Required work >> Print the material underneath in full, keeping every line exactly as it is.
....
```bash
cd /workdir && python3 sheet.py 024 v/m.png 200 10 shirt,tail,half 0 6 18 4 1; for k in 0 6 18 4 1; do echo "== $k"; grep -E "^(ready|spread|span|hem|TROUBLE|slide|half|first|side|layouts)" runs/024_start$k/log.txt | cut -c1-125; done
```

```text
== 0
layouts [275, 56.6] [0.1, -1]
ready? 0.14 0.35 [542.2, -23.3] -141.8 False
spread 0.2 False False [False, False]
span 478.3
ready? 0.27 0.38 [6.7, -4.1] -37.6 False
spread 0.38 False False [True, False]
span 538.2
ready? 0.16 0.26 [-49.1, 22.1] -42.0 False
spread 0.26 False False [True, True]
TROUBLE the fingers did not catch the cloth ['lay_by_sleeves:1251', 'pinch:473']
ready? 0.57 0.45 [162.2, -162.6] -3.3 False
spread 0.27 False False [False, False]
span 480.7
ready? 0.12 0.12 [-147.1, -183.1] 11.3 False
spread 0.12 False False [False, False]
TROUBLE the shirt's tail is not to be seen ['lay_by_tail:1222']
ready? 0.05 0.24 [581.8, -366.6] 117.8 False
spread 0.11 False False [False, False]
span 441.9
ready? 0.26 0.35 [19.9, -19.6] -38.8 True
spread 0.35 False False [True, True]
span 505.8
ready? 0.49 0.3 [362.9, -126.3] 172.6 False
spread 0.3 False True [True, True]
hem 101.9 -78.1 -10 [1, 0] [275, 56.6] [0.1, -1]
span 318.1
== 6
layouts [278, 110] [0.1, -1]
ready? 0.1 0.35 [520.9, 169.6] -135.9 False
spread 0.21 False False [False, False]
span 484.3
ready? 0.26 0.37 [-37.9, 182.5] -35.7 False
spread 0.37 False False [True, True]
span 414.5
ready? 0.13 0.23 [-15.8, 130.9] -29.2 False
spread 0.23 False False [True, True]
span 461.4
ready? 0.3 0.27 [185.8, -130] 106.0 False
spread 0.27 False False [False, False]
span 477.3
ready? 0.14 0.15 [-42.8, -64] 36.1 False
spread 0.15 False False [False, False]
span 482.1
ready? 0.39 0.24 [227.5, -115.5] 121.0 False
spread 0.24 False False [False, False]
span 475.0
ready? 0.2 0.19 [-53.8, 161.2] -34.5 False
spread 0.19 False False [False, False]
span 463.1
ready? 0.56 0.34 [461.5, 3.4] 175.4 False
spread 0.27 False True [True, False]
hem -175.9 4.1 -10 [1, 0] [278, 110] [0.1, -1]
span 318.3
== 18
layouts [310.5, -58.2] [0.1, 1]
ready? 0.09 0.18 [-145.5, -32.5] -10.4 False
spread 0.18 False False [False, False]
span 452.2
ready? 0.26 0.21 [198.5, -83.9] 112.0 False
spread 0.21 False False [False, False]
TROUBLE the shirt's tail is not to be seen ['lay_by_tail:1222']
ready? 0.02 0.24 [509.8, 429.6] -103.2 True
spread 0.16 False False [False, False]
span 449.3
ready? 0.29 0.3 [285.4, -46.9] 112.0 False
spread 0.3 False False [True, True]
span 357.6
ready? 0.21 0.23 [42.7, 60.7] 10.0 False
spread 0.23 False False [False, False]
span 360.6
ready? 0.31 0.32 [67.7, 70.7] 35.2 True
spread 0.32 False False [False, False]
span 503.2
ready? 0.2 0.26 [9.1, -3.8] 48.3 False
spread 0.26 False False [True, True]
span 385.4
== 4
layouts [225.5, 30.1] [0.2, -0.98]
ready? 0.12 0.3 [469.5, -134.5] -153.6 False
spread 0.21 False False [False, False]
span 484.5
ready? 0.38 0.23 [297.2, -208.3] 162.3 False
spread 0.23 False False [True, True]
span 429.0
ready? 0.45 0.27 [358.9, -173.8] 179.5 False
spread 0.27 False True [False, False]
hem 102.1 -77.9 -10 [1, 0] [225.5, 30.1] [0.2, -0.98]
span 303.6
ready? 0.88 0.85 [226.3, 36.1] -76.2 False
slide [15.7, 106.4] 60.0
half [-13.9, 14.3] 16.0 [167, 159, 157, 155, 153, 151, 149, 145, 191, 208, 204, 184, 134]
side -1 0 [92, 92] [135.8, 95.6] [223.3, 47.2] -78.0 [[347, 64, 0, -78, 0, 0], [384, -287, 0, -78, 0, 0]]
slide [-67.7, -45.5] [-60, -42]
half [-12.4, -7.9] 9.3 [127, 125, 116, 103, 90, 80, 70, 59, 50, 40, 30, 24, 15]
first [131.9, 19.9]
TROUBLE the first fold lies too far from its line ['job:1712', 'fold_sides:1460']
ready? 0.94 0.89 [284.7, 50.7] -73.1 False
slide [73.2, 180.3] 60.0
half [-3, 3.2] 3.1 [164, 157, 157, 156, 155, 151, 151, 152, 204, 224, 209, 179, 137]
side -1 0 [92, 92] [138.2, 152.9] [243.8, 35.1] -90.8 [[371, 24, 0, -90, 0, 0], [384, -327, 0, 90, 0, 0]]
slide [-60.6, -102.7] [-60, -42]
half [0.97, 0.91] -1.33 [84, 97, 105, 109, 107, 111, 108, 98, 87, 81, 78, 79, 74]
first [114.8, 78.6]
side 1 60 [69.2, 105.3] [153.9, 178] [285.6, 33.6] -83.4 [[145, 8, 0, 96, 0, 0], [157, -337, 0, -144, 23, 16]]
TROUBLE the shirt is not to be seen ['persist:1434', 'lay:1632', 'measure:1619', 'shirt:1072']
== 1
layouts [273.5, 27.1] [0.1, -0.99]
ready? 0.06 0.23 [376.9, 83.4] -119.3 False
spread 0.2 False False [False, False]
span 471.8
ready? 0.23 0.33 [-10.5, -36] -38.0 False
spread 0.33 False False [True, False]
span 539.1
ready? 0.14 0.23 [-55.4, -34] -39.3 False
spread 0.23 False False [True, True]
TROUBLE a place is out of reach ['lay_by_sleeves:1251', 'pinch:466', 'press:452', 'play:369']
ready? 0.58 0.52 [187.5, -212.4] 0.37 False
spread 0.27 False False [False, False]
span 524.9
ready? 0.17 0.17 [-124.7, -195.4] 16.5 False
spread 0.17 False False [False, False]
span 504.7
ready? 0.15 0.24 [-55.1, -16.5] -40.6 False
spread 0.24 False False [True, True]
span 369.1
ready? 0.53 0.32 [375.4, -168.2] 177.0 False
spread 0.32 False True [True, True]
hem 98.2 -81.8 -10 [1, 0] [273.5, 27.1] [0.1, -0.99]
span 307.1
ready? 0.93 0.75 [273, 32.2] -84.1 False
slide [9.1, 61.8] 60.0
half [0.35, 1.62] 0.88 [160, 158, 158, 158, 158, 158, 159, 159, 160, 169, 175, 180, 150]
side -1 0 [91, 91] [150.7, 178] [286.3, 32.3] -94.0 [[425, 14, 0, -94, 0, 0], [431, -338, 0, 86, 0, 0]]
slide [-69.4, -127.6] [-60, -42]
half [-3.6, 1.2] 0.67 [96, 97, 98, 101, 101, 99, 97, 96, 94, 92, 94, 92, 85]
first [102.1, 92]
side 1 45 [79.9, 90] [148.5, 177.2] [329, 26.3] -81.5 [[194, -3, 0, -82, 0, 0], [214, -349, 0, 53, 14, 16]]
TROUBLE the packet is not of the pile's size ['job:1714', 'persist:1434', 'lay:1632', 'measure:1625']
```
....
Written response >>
```bash
cd /workdir && python3 sheet.py 024 v/m.png 200 10 shirt,tail,half 0 6 18 4 1; for k in 0 6 18 4 1; do echo "== $k"; grep -E "^(ready|spread|span|hem|TROUBLE|slide|half|first|side|layouts)" runs/024_start$k/log.txt | cut -c1-125; done
```

```text
== 0
layouts [275, 56.6] [0.1, -1]
ready? 0.14 0.35 [542.2, -23.3] -141.8 False
spread 0.2 False False [False, False]
span 478.3
ready? 0.27 0.38 [6.7, -4.1] -37.6 False
spread 0.38 False False [True, False]
span 538.2
ready? 0.16 0.26 [-49.1, 22.1] -42.0 False
spread 0.26 False False [True, True]
TROUBLE the fingers did not catch the cloth ['lay_by_sleeves:1251', 'pinch:473']
ready? 0.57 0.45 [162.2, -162.6] -3.3 False
spread 0.27 False False [False, False]
span 480.7
ready? 0.12 0.12 [-147.1, -183.1] 11.3 False
spread 0.12 False False [False, False]
TROUBLE the shirt's tail is not to be seen ['lay_by_tail:1222']
ready? 0.05 0.24 [581.8, -366.6] 117.8 False
spread 0.11 False False [False, False]
span 441.9
ready? 0.26 0.35 [19.9, -19.6] -38.8 True
spread 0.35 False False [True, True]
span 505.8
ready? 0.49 0.3 [362.9, -126.3] 172.6 False
spread 0.3 False True [True, True]
hem 101.9 -78.1 -10 [1, 0] [275, 56.6] [0.1, -1]
span 318.1
== 6
layouts [278, 110] [0.1, -1]
ready? 0.1 0.35 [520.9, 169.6] -135.9 False
spread 0.21 False False [False, False]
span 484.3
ready? 0.26 0.37 [-37.9, 182.5] -35.7 False
spread 0.37 False False [True, True]
span 414.5
ready? 0.13 0.23 [-15.8, 130.9] -29.2 False
spread 0.23 False False [True, True]
span 461.4
ready? 0.3 0.27 [185.8, -130] 106.0 False
spread 0.27 False False [False, False]
span 477.3
ready? 0.14 0.15 [-42.8, -64] 36.1 False
spread 0.15 False False [False, False]
span 482.1
ready? 0.39 0.24 [227.5, -115.5] 121.0 False
spread 0.24 False False [False, False]
span 475.0
ready? 0.2 0.19 [-53.8, 161.2] -34.5 False
spread 0.19 False False [False, False]
span 463.1
ready? 0.56 0.34 [461.5, 3.4] 175.4 False
spread 0.27 False True [True, False]
hem -175.9 4.1 -10 [1, 0] [278, 110] [0.1, -1]
span 318.3
== 18
layouts [310.5, -58.2] [0.1, 1]
ready? 0.09 0.18 [-145.5, -32.5] -10.4 False
spread 0.18 False False [False, False]
span 452.2
ready? 0.26 0.21 [198.5, -83.9] 112.0 False
spread 0.21 False False [False, False]
TROUBLE the shirt's tail is not to be seen ['lay_by_tail:1222']
ready? 0.02 0.24 [509.8, 429.6] -103.2 True
spread 0.16 False False [False, False]
span 449.3
ready? 0.29 0.3 [285.4, -46.9] 112.0 False
spread 0.3 False False [True, True]
span 357.6
ready? 0.21 0.23 [42.7, 60.7] 10.0 False
spread 0.23 False False [False, False]
span 360.6
ready? 0.31 0.32 [67.7, 70.7] 35.2 True
spread 0.32 False False [False, False]
span 503.2
ready? 0.2 0.26 [9.1, -3.8] 48.3 False
spread 0.26 False False [True, True]
span 385.4
== 4
layouts [225.5, 30.1] [0.2, -0.98]
ready? 0.12 0.3 [469.5, -134.5] -153.6 False
spread 0.21 False False [False, False]
span 484.5
ready? 0.38 0.23 [297.2, -208.3] 162.3 False
spread 0.23 False False [True, True]
span 429.0
ready? 0.45 0.27 [358.9, -173.8] 179.5 False
spread 0.27 False True [False, False]
hem 102.1 -77.9 -10 [1, 0] [225.5, 30.1] [0.2, -0.98]
span 303.6
ready? 0.88 0.85 [226.3, 36.1] -76.2 False
slide [15.7, 106.4] 60.0
half [-13.9, 14.3] 16.0 [167, 159, 157, 155, 153, 151, 149, 145, 191, 208, 204, 184, 134]
side -1 0 [92, 92] [135.8, 95.6] [223.3, 47.2] -78.0 [[347, 64, 0, -78, 0, 0], [384, -287, 0, -78, 0, 0]]
slide [-67.7, -45.5] [-60, -42]
half [-12.4, -7.9] 9.3 [127, 125, 116, 103, 90, 80, 70, 59, 50, 40, 30, 24, 15]
first [131.9, 19.9]
TROUBLE the first fold lies too far from its line ['job:1712', 'fold_sides:1460']
ready? 0.94 0.89 [284.7, 50.7] -73.1 False
slide [73.2, 180.3] 60.0
half [-3, 3.2] 3.1 [164, 157, 157, 156, 155, 151, 151, 152, 204, 224, 209, 179, 137]
side -1 0 [92, 92] [138.2, 152.9] [243.8, 35.1] -90.8 [[371, 24, 0, -90, 0, 0], [384, -327, 0, 90, 0, 0]]
slide [-60.6, -102.7] [-60, -42]
half [0.97, 0.91] -1.33 [84, 97, 105, 109, 107, 111, 108, 98, 87, 81, 78, 79, 74]
first [114.8, 78.6]
side 1 60 [69.2, 105.3] [153.9, 178] [285.6, 33.6] -83.4 [[145, 8, 0, 96, 0, 0], [157, -337, 0, -144, 23, 16]]
TROUBLE the shirt is not to be seen ['persist:1434', 'lay:1632', 'measure:1619', 'shirt:1072']
== 1
layouts [273.5, 27.1] [0.1, -0.99]
ready? 0.06 0.23 [376.9, 83.4] -119.3 False
spread 0.2 False False [False, False]
span 471.8
ready? 0.23 0.33 [-10.5, -36] -38.0 False
spread 0.33 False False [True, False]
span 539.1
ready? 0.14 0.23 [-55.4, -34] -39.3 False
spread 0.23 False False [True, True]
TROUBLE a place is out of reach ['lay_by_sleeves:1251', 'pinch:466', 'press:452', 'play:369']
ready? 0.58 0.52 [187.5, -212.4] 0.37 False
spread 0.27 False False [False, False]
span 524.9
ready? 0.17 0.17 [-124.7, -195.4] 16.5 False
spread 0.17 False False [False, False]
span 504.7
ready? 0.15 0.24 [-55.1, -16.5] -40.6 False
spread 0.24 False False [True, True]
span 369.1
ready? 0.53 0.32 [375.4, -168.2] 177.0 False
spread 0.32 False True [True, True]
hem 98.2 -81.8 -10 [1, 0] [273.5, 27.1] [0.1, -0.99]
span 307.1
ready? 0.93 0.75 [273, 32.2] -84.1 False
slide [9.1, 61.8] 60.0
half [0.35, 1.62] 0.88 [160, 158, 158, 158, 158, 158, 159, 159, 160, 169, 175, 180, 150]
side -1 0 [91, 91] [150.7, 178] [286.3, 32.3] -94.0 [[425, 14, 0, -94, 0, 0], [431, -338, 0, 86, 0, 0]]
slide [-69.4, -127.6] [-60, -42]
half [-3.6, 1.2] 0.67 [96, 97, 98, 101, 101, 99, 97, 96, 94, 92, 94, 92, 85]
first [102.1, 92]
side 1 45 [79.9, 90] [148.5, 177.2] [329, 26.3] -81.5 [[194, -3, 0, -82, 0, 0], [214, -349, 0, 53, 14, 16]]
TROUBLE the packet is not of the pile's size ['job:1714', 'persist:1434', 'lay:1632', 'measure:1625']
```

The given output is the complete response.